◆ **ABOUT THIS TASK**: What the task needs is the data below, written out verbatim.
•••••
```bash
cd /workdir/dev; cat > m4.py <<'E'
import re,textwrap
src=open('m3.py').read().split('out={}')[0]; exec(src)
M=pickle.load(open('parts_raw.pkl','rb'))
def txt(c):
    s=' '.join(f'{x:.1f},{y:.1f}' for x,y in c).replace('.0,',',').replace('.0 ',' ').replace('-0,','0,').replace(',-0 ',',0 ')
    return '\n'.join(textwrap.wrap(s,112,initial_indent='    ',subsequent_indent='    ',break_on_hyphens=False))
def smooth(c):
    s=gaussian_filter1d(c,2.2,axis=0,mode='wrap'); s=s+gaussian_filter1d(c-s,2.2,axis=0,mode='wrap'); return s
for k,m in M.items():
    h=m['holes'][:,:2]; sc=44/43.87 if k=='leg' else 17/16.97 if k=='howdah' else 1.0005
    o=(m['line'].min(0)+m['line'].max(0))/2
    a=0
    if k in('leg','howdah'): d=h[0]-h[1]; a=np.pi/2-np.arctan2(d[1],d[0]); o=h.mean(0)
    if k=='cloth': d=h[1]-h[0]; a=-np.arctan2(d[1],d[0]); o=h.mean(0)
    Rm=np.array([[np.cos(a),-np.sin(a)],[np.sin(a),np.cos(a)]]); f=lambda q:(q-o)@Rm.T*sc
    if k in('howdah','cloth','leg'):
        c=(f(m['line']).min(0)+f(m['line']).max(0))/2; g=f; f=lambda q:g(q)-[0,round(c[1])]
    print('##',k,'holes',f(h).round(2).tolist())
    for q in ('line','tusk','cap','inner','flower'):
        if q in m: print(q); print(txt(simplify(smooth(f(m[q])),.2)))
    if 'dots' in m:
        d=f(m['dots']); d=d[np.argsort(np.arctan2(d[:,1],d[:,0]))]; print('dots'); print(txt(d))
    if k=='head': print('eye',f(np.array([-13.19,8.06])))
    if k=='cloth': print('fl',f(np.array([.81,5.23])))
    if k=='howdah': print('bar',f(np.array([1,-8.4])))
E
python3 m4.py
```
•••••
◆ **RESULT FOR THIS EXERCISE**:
```bash
cd /workdir/dev; cat > m4.py <<'E'
import re,textwrap
src=open('m3.py').read().split('out={}')[0]; exec(src)
M=pickle.load(open('parts_raw.pkl','rb'))
def txt(c):
    s=' '.join(f'{x:.1f},{y:.1f}' for x,y in c).replace('.0,',',').replace('.0 ',' ').replace('-0,','0,').replace(',-0 ',',0 ')
    return '\n'.join(textwrap.wrap(s,112,initial_indent='    ',subsequent_indent='    ',break_on_hyphens=False))
def smooth(c):
    s=gaussian_filter1d(c,2.2,axis=0,mode='wrap'); s=s+gaussian_filter1d(c-s,2.2,axis=0,mode='wrap'); return s
for k,m in M.items():
    h=m['holes'][:,:2]; sc=44/43.87 if k=='leg' else 17/16.97 if k=='howdah' else 1.0005
    o=(m['line'].min(0)+m['line'].max(0))/2
    a=0
    if k in('leg','howdah'): d=h[0]-h[1]; a=np.pi/2-np.arctan2(d[1],d[0]); o=h.mean(0)
    if k=='cloth': d=h[1]-h[0]; a=-np.arctan2(d[1],d[0]); o=h.mean(0)
    Rm=np.array([[np.cos(a),-np.sin(a)],[np.sin(a),np.cos(a)]]); f=lambda q:(q-o)@Rm.T*sc
    if k in('howdah','cloth','leg'):
        c=(f(m['line']).min(0)+f(m['line']).max(0))/2; g=f; f=lambda q:g(q)-[0,round(c[1])]
    print('##',k,'holes',f(h).round(2).tolist())
    for q in ('line','tusk','cap','inner','flower'):
        if q in m: print(q); print(txt(simplify(smooth(f(m[q])),.2)))
    if 'dots' in m:
        d=f(m['dots']); d=d[np.argsort(np.arctan2(d[:,1],d[:,0]))]; print('dots'); print(txt(d))
    if k=='head': print('eye',f(np.array([-13.19,8.06])))
    if k=='cloth': print('fl',f(np.array([.81,5.23])))
    if k=='howdah': print('bar',f(np.array([1,-8.4])))
E
python3 m4.py
```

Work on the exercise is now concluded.